What does success look like? Get detailed and descriptive. How will your success carry over into other areas of your life? Do you see yourself leaner and stronger? Do you see you and your family enjoying homemade pizza night together once a week instead of mindlessly zoning out in front of tv with delivery? Do you see yourself closer to being out of debt because of the money you've saved? Do you see yourself sleeping more soundly and waking up more refreshed?  Write it down. Repeat it when things are going well AND when they aren't. 

Define your WHY. A HUGE gap when it comes to most nutrition and fitness programs. I use the 5 Why's to help my clients really start to attach their goals to their values. It's easy to say "I'm gonna stop eating sugar" or "I'm going to run more," but when you start to dig into the real reasons you're pursuing this new activity it helps with keeping you motivated when things get hard. If we tease out the fact that you're cutting back on pizza BECAUSE you want to lose weight BECAUSE you want to be healthier BECAUSE your father passed away of a heart attack at a young age AND you want to be healthier for your kids, that will feel a lot different than cutting back on a pizza habit BECAUSE you know you spend way too much money on takeout food and BECAUSE you want to get your finances under control. Overall, it becomes a lot easier to "remember the long game," as OPT says, and keep you motivated for the long haul. 

Change your attitude. Dave pointed out that the primary cause for success or failure is our own self-image. When we talk about our future selves using the language we've always used in the past, we set ourselves up for failure. If you embark on a new journey counting the minutes until you get a sugar craving and fail, because that's what you've always done, that's what you'll continue to do. Using that image of success you wrote down earlier, reaffirm that you're ALREADY THAT PERSON using actions rather than outcomes.
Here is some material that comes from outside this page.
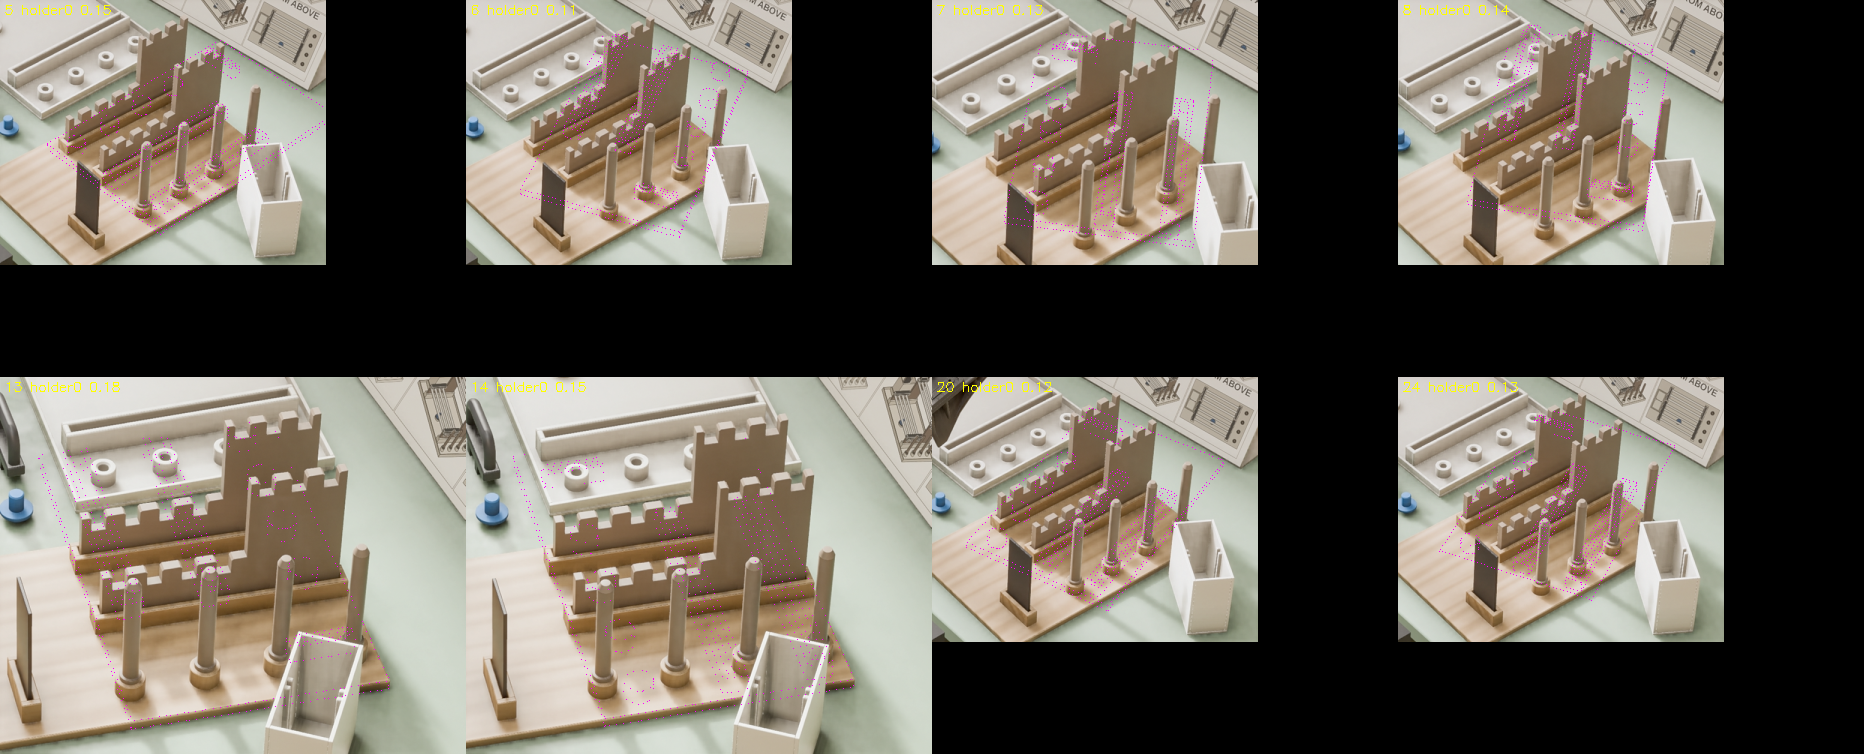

Example: "I've always struggled with cravings and have battled my weight for years. I'm doomed to be overweight forever. I may as well just order pizza tonight. I'm so tired." 

Instead, try this: "I'm a person who exercises regularly, and who eats vegetables and protein with each meal. I model healthy behaviors so my kids will develop a good relationship with food as they grow up. I'm mindful of my intake of foods like pizza because  I know they're delicious but don't leave me with a lot of energy to play with my kids." 

Everything can be taken from a man but one thing: the last of the human freedoms—to choose one’s attitude in any given set of circumstances, to choose one’s own way.
— Viktor E. Frankl, Man's Search for Meaning


Build in compassion. Most of us have spent our lives idealizing a future in which our perfect self shows up for business, day after day, with nothing ever going wrong. Kids don't get sick, the landlord doesn't suddenly raise the rent, the car doesn't get broken into, you get the big promotion and continue to be Wonder-Person, cooking freshly prepared perfectly balanced meals every day for your eager family. You Have Your Shit Together. And when that inevitably doesn't happen, we throw up our hands, declare that it's too difficult, and promise to start again on Monday (which of course means I will TOTALLY order cheese fries tonight, because hey! #DietStartsMonday!) 

What if your path to achievement included compassion for yourself? 

What if you talked to yourself the way you'd talk to your kid? Or your puppy? Or your friend? 

What if, instead of demanding perfection and failing, you started small and worked on consistency? 

What if you made it easier on yourself rather than harder? 

What would you do if you knew you could not fail; and what could you accomplish if you set yourself up to be successful?